The Australian Broadcasting Commission is endeavoring to standardise Australian voices by engaging announcers who will lead us into right ways of speech. This country, declares the Commission, has become "accent conscious" since the advent of wireless.
Trouble brews along the border for the word has got around
That blokes an' coves an' coots must mind their tongues;
Out about the long dry stages
Where the willie-willie rages
Strange sounds are issuing from leathern lungs.
Vowels, consonants and diphthongs in the old bark hut take place
Of the talk of clips or cattle or "wot won the 'urdle race."
For the world grows regimented and the olden orders pass
With those ancient heroes that we knew of old.
Out beyond the sandy ranges
Culture grows and fashion changes
And a bloke has got to talk the way he's told.

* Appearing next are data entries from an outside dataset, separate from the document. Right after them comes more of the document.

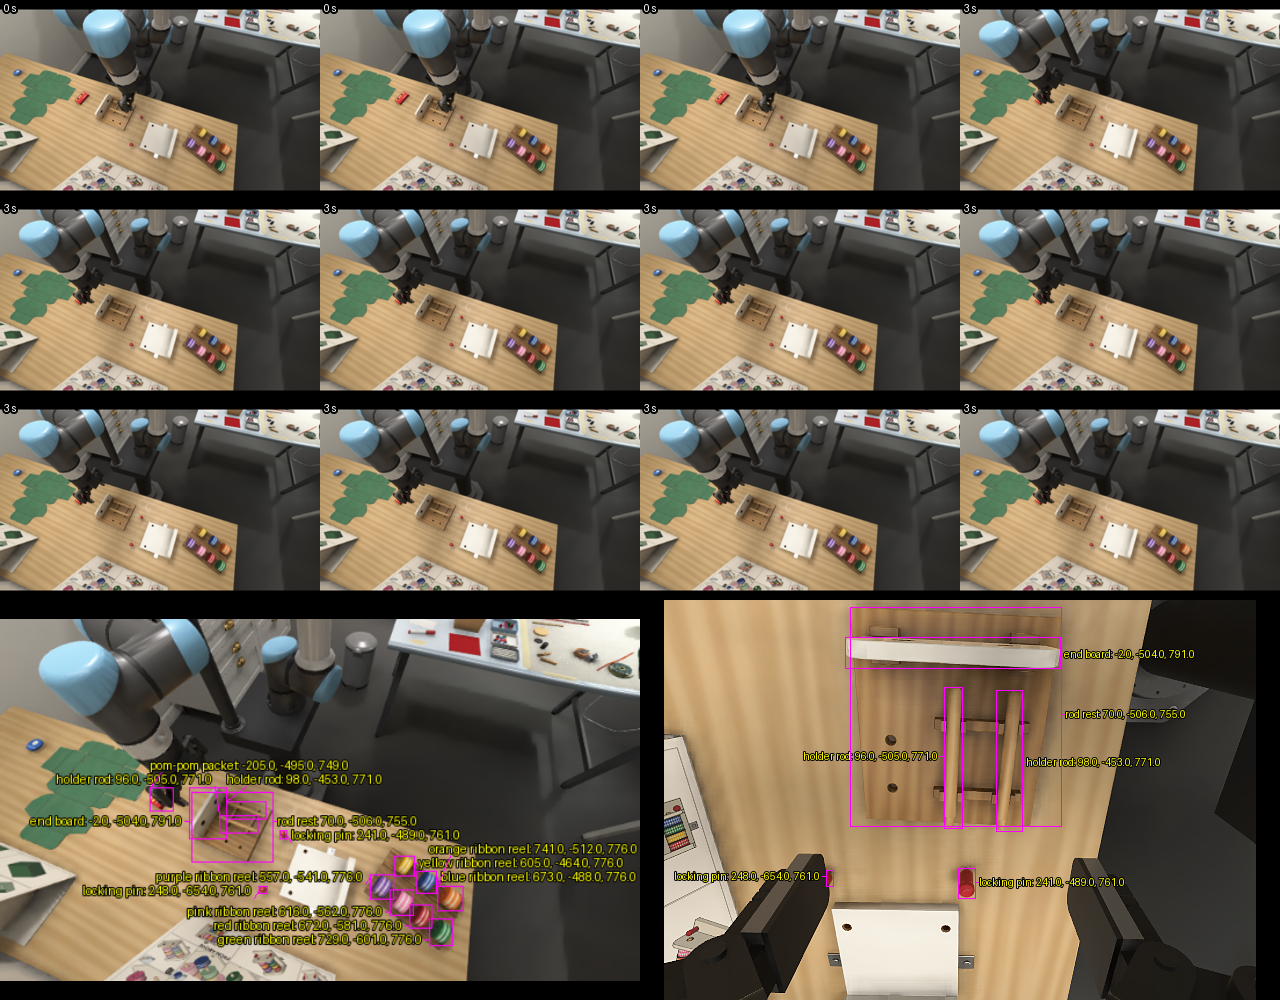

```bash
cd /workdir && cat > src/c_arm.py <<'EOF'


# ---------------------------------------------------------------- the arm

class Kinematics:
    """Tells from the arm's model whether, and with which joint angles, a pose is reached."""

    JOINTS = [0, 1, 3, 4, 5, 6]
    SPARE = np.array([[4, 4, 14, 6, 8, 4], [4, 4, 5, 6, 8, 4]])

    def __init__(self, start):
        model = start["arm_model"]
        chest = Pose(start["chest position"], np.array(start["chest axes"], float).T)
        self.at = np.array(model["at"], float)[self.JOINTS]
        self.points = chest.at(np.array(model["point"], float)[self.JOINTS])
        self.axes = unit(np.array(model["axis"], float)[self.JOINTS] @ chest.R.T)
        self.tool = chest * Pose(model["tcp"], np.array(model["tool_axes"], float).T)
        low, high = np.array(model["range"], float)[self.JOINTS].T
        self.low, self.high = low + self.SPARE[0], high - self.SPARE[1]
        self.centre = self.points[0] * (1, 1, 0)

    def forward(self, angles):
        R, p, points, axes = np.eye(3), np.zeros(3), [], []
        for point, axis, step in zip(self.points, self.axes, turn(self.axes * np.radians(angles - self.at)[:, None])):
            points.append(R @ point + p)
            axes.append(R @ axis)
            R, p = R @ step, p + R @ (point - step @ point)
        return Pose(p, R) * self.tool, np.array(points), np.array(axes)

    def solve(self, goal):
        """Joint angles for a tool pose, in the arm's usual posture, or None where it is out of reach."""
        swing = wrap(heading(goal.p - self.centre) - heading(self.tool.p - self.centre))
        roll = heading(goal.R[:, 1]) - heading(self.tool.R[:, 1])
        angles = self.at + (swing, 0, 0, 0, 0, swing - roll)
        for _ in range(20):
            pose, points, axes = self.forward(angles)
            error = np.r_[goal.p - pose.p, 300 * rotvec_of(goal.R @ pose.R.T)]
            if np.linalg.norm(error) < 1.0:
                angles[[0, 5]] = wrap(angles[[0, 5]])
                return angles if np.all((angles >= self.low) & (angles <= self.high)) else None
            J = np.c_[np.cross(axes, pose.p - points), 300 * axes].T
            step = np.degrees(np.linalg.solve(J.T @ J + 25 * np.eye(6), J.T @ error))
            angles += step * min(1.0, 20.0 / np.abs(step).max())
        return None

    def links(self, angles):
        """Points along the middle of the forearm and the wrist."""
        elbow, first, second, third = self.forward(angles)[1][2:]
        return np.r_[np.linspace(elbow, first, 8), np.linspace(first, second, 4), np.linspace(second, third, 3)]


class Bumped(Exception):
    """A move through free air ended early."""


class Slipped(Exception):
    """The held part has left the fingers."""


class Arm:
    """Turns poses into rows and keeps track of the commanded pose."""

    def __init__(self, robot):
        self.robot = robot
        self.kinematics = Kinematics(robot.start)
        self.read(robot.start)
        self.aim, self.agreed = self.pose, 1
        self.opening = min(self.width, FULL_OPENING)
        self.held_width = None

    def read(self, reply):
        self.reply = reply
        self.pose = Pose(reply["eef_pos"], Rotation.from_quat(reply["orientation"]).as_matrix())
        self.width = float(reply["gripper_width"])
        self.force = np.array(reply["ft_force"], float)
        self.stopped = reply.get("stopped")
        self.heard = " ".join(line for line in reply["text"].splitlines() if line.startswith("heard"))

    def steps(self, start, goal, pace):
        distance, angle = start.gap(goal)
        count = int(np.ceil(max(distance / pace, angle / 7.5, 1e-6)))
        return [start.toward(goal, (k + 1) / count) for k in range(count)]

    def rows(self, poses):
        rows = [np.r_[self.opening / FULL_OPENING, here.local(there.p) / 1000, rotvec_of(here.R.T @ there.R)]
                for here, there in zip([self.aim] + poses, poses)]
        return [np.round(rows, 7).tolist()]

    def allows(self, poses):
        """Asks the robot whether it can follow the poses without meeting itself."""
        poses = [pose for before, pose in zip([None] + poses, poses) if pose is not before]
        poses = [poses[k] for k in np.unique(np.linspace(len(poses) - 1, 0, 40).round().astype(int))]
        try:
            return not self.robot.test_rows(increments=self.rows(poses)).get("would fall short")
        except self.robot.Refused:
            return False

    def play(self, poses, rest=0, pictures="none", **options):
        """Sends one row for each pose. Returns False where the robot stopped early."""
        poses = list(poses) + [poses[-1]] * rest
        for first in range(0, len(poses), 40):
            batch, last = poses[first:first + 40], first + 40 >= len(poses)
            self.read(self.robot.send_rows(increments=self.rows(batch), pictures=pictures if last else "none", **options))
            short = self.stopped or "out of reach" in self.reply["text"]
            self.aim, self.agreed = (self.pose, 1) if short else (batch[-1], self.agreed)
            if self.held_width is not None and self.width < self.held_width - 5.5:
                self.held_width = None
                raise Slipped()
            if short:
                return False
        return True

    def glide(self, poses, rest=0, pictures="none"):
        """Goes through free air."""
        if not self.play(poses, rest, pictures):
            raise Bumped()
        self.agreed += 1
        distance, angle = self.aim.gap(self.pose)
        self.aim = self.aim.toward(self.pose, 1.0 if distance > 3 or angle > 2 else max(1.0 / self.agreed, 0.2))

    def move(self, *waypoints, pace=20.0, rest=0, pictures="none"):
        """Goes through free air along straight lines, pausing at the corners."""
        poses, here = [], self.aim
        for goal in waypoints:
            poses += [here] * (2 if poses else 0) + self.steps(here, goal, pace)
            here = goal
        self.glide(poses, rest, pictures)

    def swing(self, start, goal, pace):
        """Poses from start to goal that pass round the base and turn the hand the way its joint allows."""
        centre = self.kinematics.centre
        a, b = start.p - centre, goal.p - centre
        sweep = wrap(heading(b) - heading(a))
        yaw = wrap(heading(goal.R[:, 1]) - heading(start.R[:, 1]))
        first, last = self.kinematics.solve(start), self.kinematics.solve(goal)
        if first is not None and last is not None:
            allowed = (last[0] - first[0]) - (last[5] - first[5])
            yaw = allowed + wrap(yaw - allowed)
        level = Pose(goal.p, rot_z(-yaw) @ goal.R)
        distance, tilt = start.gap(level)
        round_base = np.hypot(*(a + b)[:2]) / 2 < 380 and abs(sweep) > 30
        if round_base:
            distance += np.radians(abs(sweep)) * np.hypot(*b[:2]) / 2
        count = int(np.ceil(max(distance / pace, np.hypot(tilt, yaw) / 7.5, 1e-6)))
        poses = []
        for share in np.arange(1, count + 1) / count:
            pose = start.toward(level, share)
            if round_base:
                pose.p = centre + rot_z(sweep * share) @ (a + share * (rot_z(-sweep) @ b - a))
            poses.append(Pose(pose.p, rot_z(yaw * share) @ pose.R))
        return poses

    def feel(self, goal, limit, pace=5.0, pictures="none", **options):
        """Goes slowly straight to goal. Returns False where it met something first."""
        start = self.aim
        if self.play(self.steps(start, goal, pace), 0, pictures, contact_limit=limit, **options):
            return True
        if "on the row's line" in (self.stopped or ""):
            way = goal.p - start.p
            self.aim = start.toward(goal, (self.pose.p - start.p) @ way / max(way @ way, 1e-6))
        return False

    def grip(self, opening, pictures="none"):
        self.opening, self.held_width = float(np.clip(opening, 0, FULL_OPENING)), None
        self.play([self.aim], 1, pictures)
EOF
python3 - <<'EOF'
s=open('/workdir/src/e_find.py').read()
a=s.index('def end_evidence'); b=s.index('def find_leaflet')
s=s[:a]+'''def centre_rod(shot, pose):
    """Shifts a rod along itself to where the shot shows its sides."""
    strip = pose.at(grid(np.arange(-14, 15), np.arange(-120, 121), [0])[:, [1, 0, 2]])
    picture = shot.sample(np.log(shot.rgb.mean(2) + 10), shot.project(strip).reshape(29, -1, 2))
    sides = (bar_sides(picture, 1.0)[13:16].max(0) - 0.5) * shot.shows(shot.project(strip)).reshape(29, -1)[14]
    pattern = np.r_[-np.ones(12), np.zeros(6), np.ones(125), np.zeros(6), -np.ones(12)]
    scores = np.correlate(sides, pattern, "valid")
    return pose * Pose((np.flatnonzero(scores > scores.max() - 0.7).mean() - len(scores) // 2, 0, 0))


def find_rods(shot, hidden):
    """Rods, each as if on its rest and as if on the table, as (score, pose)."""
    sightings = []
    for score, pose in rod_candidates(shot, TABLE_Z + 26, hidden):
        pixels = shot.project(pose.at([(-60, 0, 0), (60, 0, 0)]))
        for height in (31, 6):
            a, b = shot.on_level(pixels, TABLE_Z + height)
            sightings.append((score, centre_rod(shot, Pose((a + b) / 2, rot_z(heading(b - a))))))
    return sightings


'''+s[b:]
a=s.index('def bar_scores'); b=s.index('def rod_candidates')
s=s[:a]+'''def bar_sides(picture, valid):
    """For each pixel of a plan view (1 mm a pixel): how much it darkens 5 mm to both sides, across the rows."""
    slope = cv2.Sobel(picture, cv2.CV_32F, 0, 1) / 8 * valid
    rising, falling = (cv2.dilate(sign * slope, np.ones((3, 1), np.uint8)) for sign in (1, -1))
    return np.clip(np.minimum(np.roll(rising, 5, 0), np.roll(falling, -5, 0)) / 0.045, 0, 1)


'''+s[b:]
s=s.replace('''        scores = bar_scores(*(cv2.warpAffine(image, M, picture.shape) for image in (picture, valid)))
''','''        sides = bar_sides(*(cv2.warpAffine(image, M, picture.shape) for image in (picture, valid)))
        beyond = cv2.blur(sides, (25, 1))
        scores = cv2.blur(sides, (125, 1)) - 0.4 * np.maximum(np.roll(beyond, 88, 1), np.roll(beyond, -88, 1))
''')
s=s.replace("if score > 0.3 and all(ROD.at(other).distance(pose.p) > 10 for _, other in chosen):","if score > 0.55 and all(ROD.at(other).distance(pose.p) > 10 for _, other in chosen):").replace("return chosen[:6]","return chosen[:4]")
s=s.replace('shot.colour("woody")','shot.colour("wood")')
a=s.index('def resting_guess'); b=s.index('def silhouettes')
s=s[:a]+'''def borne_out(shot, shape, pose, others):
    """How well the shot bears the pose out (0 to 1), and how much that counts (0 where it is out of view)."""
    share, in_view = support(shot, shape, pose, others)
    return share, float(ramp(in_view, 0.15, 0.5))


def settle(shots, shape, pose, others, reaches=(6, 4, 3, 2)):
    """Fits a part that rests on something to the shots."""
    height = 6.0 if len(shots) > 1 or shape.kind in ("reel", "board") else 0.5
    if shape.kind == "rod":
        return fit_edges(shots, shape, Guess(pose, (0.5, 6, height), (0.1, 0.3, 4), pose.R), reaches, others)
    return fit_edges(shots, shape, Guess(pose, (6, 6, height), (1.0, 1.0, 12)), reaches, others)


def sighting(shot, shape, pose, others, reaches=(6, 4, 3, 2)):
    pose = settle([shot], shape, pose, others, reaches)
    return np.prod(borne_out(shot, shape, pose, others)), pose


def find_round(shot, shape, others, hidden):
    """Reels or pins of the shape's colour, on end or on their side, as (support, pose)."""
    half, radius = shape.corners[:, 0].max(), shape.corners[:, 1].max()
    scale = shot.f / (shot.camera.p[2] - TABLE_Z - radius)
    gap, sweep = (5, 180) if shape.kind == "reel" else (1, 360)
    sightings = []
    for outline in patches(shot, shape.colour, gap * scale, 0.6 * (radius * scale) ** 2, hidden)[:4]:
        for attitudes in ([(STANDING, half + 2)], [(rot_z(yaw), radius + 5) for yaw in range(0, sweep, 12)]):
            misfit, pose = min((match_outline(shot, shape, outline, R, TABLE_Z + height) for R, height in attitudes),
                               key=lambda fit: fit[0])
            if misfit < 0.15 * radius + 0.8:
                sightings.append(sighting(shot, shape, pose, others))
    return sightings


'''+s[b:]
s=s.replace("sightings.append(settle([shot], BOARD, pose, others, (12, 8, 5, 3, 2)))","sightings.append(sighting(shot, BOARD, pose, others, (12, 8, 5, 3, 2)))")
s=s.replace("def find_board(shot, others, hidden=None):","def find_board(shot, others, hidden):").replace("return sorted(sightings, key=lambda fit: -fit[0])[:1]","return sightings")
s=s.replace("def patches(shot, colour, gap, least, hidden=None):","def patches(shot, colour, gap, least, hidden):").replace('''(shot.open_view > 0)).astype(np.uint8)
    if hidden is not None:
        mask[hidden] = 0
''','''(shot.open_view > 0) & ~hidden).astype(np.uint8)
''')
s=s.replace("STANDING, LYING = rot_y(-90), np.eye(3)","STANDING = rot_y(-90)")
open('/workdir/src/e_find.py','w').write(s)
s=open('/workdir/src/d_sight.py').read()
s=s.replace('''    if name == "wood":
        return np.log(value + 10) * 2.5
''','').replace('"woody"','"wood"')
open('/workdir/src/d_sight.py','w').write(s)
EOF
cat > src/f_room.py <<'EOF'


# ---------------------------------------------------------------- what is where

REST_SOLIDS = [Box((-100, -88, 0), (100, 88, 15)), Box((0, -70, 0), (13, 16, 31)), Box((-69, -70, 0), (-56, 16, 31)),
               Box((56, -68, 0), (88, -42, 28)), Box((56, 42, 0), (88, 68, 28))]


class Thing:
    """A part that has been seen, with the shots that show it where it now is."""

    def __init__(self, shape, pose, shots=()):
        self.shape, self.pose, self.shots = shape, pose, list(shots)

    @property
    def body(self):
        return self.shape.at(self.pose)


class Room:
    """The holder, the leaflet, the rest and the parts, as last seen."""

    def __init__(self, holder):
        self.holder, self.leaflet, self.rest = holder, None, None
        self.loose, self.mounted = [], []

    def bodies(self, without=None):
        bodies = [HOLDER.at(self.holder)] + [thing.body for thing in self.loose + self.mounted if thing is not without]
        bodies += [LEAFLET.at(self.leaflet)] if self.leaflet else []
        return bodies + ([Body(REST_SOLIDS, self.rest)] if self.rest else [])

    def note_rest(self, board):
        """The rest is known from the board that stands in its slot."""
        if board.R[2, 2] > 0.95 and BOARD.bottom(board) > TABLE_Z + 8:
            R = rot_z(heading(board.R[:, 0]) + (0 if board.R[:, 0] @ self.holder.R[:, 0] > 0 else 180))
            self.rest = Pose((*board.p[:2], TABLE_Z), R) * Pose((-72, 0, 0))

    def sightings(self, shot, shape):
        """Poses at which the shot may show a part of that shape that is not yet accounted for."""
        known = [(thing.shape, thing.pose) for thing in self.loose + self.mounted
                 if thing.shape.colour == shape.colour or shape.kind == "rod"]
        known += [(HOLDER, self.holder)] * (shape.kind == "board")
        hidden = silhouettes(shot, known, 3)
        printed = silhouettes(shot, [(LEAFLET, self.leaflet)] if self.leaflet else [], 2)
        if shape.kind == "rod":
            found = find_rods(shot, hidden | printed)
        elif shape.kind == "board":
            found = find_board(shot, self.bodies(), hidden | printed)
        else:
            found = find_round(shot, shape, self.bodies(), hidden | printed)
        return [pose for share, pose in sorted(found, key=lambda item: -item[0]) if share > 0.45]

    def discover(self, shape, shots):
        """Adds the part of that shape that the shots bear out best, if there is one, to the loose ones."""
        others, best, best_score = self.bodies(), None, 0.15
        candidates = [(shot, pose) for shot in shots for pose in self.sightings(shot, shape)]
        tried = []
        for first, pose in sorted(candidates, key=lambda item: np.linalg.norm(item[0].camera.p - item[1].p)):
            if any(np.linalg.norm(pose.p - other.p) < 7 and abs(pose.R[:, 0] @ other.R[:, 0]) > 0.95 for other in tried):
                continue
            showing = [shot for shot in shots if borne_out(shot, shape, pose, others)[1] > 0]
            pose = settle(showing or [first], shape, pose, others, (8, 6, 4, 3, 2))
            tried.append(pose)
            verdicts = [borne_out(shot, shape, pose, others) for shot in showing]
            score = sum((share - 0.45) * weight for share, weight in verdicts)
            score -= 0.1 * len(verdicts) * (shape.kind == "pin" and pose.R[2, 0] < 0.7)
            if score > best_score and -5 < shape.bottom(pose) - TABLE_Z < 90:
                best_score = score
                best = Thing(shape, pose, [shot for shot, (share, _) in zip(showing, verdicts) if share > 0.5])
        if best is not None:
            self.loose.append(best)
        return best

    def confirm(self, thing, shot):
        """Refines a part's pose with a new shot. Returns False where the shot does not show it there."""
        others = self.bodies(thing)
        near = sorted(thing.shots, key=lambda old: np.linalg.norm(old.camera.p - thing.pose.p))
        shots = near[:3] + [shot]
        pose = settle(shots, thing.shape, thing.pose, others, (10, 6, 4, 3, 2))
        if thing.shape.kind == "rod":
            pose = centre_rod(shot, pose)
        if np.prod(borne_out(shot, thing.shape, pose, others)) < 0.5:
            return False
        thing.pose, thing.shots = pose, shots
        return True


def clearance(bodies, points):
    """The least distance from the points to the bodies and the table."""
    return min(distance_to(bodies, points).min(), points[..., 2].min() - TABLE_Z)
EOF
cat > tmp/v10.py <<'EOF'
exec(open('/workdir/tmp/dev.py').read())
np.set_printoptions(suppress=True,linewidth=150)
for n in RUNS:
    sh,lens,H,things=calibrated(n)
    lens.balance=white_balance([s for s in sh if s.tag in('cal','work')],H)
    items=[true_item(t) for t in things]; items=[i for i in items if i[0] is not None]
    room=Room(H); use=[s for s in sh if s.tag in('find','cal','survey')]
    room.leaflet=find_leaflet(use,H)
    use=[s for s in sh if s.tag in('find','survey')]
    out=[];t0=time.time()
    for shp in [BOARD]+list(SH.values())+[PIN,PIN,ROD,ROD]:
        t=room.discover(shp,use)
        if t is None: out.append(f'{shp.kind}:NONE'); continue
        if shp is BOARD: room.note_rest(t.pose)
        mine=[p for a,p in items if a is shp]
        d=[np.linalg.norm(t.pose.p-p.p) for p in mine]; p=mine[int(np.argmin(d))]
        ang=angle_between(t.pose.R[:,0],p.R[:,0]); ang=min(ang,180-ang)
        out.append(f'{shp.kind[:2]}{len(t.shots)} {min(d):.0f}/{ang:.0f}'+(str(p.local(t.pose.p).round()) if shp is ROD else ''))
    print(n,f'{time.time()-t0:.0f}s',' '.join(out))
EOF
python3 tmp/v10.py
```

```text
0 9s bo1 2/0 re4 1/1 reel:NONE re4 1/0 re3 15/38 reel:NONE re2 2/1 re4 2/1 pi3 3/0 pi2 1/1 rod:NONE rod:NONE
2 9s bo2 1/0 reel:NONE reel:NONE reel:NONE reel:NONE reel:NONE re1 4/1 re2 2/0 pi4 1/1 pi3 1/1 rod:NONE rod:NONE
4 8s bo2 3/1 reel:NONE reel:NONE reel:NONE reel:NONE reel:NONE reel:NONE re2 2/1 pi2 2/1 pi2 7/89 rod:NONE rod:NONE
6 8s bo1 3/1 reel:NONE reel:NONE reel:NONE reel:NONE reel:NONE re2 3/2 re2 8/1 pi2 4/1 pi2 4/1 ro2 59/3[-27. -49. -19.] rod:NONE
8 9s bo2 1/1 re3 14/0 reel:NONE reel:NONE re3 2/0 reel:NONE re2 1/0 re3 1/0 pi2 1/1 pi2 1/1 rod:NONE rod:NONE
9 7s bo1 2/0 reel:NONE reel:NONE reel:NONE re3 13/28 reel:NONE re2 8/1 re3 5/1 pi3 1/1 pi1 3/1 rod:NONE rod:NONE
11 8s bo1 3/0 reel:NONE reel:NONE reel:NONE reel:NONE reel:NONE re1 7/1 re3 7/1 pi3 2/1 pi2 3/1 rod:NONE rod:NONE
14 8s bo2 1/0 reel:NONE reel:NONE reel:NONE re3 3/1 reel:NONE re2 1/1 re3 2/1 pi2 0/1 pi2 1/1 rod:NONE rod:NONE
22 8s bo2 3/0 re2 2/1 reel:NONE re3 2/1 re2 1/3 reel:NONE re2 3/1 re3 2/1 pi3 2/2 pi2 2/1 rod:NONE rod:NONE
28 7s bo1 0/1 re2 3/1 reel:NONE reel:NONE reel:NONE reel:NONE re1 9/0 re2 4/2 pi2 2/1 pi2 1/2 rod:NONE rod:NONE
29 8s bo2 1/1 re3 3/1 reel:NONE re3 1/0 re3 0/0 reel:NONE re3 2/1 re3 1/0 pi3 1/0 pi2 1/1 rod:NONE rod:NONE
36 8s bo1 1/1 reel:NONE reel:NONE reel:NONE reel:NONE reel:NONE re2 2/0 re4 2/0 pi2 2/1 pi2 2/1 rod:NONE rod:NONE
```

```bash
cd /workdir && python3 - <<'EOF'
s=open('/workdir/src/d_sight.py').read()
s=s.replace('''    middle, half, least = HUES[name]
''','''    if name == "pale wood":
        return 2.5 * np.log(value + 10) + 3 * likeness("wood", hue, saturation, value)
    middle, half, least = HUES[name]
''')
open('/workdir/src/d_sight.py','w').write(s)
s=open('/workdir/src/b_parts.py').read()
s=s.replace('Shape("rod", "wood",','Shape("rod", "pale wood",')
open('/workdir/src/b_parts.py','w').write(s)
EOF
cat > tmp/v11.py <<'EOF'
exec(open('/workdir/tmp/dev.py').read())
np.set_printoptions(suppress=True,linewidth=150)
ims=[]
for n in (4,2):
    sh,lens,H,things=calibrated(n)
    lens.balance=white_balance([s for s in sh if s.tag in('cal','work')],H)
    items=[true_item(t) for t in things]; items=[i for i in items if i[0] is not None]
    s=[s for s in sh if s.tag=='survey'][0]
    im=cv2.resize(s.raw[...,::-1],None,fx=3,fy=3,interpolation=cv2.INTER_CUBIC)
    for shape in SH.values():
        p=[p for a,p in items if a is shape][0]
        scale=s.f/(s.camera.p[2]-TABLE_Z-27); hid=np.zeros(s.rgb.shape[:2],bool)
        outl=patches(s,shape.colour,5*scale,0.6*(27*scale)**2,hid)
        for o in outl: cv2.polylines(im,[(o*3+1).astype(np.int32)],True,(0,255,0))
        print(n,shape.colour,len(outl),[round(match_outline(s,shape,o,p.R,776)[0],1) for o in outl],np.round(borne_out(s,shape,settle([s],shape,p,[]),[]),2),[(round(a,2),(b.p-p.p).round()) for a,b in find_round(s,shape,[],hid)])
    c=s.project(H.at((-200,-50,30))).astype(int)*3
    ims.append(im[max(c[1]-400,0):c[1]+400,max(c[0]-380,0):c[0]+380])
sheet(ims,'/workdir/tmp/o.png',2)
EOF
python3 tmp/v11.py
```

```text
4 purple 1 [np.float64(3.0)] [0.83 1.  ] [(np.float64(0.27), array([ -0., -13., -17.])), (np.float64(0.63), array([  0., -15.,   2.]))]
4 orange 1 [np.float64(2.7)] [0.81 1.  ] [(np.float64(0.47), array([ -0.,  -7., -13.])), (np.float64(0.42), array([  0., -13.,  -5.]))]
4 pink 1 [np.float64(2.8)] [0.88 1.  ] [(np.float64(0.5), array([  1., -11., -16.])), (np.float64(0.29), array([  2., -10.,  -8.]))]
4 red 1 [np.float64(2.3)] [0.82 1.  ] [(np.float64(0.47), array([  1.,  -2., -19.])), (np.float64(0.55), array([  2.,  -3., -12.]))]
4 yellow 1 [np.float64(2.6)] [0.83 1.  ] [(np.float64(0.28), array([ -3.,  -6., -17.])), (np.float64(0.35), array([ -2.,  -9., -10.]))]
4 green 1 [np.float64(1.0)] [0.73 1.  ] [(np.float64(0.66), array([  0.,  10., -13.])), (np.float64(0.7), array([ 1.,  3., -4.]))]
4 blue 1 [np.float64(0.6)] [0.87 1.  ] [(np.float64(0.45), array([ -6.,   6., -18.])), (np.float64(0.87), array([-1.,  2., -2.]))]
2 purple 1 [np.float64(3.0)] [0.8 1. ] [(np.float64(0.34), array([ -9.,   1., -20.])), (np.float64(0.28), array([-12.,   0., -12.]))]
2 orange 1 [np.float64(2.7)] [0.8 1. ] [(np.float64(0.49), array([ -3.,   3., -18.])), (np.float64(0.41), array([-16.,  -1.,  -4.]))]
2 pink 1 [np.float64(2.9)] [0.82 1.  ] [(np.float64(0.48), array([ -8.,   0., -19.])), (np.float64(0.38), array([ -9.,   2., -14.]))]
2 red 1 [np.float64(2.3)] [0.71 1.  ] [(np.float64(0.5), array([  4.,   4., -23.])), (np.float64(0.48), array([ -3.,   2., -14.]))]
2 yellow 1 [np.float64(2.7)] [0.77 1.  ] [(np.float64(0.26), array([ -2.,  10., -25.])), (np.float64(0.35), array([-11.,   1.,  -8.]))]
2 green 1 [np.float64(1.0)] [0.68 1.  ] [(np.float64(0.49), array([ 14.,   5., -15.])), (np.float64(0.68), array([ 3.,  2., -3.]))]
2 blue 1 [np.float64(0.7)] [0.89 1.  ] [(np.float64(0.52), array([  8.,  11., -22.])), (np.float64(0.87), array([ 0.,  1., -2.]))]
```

For the craze of "standardising" has Australia in its grip,
And Lawson's friends, Joe Wilson, and his mates have got the pip.
These old battlers, so accustomed to the old Australian drawl,
Find it hard to knuckle down to modern ways.
Tho' the purists may deride them,
'Twas their speech identified them,
For they talked the Aussie lingo all their days.
But the Man from Snowy River strives to change his "Oi' to "I;"
And Clancy of the Overflow now wears an old school tie.
I have long since sought the reason why all men should be as peas
In speech, in thought, in action, e'en in strife.
Uniformity around them
Serves but further to confound them,
Since it washes all the color out of life.
But the bloke who beat the favorite now sports jodhpurs with an air,
And the Man from Ironbark marcels his hair.